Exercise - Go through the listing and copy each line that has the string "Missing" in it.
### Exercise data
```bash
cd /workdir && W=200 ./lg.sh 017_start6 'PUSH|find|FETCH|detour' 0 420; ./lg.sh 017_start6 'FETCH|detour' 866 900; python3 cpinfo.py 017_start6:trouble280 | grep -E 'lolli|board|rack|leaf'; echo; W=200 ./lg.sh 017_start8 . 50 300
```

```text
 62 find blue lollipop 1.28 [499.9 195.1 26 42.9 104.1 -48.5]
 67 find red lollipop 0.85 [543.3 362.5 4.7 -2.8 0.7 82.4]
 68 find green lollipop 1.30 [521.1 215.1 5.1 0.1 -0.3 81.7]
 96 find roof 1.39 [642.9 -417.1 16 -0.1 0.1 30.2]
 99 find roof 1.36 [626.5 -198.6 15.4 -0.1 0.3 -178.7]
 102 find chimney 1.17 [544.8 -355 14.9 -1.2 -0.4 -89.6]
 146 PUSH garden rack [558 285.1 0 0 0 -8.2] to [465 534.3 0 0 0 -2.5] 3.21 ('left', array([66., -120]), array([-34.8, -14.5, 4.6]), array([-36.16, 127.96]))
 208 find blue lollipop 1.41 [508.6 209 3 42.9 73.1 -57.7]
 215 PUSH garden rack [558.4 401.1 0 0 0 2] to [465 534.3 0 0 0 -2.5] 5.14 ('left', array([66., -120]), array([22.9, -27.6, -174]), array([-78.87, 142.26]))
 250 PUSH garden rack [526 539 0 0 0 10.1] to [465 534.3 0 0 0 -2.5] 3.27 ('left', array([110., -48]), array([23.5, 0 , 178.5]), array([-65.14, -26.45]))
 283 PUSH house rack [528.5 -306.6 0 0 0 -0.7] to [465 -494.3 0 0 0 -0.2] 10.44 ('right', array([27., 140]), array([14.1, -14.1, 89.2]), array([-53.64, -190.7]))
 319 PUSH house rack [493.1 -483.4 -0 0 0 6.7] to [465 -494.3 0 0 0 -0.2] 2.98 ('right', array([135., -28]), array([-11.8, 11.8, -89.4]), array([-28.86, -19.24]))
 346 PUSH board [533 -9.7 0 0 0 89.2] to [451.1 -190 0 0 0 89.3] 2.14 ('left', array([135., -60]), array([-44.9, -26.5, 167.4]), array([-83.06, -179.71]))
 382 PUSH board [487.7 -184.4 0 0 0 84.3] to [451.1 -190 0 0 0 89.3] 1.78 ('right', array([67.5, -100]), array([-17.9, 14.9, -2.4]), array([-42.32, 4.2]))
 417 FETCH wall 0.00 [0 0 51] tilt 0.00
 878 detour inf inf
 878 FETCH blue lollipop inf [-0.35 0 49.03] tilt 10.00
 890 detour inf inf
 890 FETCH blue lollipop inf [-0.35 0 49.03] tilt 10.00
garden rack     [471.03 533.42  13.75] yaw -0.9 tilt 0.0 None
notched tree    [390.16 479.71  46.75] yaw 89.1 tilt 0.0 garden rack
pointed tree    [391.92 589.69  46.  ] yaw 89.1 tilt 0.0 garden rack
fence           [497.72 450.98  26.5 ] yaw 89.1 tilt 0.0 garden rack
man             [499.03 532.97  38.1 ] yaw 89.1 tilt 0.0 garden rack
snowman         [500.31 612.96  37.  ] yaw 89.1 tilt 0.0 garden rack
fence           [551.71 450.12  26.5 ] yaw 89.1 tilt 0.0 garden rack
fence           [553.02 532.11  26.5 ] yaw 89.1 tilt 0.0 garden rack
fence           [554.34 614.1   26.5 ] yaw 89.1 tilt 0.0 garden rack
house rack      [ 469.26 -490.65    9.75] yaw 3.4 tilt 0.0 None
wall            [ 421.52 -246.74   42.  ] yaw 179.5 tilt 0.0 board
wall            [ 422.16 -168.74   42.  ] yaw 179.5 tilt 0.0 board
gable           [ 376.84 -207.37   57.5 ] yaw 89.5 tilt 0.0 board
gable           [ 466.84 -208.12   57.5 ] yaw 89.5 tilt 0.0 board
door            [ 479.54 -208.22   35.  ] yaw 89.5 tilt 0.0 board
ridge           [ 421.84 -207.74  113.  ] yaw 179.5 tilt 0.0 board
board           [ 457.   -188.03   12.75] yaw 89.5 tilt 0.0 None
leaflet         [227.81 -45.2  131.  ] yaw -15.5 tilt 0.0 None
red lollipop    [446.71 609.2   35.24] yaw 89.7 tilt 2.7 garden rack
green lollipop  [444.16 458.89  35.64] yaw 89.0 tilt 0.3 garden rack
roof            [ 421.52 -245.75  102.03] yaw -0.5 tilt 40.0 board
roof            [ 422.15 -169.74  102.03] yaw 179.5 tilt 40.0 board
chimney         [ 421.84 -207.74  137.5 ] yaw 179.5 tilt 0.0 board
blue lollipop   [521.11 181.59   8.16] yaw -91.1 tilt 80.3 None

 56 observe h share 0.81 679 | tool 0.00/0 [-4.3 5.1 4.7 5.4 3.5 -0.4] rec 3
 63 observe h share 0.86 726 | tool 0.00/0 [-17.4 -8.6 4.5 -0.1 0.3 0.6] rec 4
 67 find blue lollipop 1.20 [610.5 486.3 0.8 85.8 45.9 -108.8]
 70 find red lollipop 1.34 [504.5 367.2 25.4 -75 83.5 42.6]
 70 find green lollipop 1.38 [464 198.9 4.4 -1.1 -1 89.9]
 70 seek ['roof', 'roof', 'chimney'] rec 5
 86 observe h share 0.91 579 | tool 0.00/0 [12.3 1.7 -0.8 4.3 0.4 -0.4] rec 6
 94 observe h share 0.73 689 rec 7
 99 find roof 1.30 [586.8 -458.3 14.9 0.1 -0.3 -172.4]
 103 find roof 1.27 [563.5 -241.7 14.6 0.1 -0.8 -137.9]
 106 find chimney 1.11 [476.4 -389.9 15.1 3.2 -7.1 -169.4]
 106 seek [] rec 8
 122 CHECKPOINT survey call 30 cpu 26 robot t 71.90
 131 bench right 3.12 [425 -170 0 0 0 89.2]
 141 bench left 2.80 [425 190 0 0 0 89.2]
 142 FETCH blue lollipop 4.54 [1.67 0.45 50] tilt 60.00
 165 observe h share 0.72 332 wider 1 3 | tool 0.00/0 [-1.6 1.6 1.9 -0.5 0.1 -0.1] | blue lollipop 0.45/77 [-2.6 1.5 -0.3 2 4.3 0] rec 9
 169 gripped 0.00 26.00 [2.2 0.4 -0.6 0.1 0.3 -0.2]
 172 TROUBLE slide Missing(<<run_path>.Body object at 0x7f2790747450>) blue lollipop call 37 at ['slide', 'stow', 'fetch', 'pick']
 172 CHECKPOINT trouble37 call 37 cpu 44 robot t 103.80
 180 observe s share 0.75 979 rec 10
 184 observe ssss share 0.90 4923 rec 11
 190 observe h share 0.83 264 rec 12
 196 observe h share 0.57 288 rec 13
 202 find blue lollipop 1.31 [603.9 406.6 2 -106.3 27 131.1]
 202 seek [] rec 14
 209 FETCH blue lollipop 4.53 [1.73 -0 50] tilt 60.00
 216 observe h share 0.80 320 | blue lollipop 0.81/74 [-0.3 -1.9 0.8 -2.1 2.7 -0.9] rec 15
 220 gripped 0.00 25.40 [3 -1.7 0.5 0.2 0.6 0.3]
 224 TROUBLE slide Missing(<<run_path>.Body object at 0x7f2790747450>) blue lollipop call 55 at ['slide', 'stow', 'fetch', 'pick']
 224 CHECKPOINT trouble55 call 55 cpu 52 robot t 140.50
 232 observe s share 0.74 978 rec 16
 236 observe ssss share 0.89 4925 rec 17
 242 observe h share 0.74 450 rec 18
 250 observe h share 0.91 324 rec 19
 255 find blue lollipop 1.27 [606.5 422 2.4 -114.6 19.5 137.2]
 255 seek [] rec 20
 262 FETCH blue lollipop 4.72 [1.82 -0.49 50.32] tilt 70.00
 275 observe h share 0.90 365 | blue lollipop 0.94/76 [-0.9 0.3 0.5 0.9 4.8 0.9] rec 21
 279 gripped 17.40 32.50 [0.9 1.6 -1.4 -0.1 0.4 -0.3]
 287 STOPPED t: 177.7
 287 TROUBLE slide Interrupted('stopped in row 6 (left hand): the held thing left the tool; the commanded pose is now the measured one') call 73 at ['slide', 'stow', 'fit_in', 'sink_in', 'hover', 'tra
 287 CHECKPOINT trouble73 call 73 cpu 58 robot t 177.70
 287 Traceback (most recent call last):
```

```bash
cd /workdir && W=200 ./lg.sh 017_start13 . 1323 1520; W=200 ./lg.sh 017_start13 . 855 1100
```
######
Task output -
 172 TROUBLE slide Missing(<<run_path>.Body object at 0x7f2790747450>) blue lollipop call 37 at ['slide', 'stow', 'fetch', 'pick']
 224 TROUBLE slide Missing(<<run_path>.Body object at 0x7f2790747450>) blue lollipop call 55 at ['slide', 'stow', 'fetch', 'pick']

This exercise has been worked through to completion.